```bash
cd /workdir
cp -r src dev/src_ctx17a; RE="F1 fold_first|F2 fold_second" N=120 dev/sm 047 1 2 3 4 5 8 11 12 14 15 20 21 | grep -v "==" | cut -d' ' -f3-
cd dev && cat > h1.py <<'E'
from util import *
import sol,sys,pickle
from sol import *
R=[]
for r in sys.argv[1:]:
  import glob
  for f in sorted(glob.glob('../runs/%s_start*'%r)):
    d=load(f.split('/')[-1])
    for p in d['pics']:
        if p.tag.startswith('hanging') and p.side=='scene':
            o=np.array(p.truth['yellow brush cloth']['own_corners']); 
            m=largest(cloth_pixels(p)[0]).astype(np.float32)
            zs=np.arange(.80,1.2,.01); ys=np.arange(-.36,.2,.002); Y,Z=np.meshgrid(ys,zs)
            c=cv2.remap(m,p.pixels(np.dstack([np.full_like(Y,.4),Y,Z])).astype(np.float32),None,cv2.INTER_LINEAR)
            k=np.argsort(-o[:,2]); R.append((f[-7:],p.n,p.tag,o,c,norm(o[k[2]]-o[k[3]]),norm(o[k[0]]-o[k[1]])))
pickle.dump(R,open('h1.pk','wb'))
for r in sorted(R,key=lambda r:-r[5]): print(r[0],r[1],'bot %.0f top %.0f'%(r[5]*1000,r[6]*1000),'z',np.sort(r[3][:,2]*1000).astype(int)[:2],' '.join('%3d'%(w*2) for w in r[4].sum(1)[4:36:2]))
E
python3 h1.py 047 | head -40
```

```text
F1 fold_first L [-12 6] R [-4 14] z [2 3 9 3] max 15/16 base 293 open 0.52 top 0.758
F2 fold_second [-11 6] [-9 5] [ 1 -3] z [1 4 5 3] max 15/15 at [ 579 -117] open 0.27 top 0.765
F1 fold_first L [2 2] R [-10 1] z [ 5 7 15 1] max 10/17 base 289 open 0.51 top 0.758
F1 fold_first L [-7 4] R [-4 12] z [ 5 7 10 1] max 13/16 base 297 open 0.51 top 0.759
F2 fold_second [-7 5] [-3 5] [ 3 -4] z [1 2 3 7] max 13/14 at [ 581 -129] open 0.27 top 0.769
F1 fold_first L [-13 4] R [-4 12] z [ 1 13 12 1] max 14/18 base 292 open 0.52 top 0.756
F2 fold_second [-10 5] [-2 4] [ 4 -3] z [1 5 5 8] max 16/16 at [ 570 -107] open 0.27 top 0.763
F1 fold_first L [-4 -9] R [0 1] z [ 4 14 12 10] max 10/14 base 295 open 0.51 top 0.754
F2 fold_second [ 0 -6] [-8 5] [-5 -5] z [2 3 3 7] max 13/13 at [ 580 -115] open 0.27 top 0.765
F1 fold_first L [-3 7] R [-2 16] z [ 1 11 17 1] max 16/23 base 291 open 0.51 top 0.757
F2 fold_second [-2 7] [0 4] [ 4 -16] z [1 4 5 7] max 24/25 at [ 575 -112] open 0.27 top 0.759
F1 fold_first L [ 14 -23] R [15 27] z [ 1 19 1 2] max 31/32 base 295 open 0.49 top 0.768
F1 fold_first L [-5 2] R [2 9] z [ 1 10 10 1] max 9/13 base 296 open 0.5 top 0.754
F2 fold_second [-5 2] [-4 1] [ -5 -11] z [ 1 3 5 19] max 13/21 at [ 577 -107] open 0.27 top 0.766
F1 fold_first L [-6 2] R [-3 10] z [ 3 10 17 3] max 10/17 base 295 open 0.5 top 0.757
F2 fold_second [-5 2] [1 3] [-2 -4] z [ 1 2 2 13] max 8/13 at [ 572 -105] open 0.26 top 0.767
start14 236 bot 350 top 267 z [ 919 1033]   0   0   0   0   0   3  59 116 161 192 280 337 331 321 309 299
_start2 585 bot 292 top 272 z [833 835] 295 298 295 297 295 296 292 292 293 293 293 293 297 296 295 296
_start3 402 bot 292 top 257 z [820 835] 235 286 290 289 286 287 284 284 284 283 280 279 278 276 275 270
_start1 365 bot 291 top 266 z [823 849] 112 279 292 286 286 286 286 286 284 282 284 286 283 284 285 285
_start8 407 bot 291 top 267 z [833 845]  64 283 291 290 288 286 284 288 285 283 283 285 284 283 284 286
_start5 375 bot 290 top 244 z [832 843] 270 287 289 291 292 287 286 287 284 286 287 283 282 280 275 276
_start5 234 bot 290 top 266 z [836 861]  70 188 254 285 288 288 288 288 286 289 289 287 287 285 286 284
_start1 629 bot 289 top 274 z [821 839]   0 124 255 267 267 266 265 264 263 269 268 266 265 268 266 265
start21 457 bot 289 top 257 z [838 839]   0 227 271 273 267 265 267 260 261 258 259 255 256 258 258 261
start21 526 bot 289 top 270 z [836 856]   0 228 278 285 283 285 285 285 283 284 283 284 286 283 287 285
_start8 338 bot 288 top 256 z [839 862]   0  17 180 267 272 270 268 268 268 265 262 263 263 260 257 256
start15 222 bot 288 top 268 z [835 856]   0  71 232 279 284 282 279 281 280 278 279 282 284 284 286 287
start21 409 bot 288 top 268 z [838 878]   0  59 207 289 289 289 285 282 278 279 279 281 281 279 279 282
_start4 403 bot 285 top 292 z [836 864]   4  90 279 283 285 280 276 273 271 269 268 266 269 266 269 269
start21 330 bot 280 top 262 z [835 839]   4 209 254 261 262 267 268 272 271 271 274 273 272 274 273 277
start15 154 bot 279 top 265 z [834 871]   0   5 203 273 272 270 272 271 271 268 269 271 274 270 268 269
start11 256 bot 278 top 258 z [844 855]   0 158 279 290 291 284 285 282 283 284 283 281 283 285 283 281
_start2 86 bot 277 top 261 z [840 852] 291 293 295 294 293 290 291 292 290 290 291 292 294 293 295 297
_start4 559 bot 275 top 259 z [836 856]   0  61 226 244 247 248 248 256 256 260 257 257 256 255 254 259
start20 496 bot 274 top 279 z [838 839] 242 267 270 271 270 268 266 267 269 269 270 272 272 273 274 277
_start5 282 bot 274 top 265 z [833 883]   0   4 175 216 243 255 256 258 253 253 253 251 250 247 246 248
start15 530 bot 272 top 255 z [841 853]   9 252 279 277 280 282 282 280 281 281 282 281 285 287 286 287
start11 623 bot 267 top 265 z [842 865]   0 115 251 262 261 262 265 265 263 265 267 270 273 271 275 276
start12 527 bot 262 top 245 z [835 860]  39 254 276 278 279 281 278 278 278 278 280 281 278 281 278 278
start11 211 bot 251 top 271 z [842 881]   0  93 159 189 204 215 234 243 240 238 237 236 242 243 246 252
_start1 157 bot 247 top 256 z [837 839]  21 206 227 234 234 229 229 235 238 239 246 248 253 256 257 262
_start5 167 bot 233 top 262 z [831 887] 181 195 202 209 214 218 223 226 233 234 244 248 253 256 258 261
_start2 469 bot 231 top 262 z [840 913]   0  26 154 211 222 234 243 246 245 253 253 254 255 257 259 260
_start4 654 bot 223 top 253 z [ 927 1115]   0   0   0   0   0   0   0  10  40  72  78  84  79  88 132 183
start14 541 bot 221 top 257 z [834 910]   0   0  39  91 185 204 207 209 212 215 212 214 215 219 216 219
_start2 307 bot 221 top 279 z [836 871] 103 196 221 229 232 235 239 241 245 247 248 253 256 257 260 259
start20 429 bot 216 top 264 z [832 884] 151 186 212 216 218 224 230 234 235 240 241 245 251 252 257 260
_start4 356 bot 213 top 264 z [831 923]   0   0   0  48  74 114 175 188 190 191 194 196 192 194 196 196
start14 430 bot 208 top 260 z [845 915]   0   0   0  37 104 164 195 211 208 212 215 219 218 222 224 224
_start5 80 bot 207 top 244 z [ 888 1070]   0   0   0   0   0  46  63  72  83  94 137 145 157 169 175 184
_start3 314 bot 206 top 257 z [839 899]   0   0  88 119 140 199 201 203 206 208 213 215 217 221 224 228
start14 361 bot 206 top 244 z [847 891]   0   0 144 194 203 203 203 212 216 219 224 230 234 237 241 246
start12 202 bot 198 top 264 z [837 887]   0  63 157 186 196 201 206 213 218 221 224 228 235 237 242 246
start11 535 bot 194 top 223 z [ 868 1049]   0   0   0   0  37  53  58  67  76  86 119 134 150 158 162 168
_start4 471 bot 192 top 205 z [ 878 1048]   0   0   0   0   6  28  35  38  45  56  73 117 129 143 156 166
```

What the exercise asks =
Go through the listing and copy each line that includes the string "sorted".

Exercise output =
  for f in sorted(glob.glob('../runs/%s_start*'%r)):
for r in sorted(R,key=lambda r:-r[5]): print(r[0],r[1],'bot %.0f top %.0f'%(r[5]*1000,r[6]*1000),'z',np.sort(r[3][:,2]*1000).astype(int)[:2],' '.join('%3d'%(w*2) for w in r[4].sum(1)[4:36:2]))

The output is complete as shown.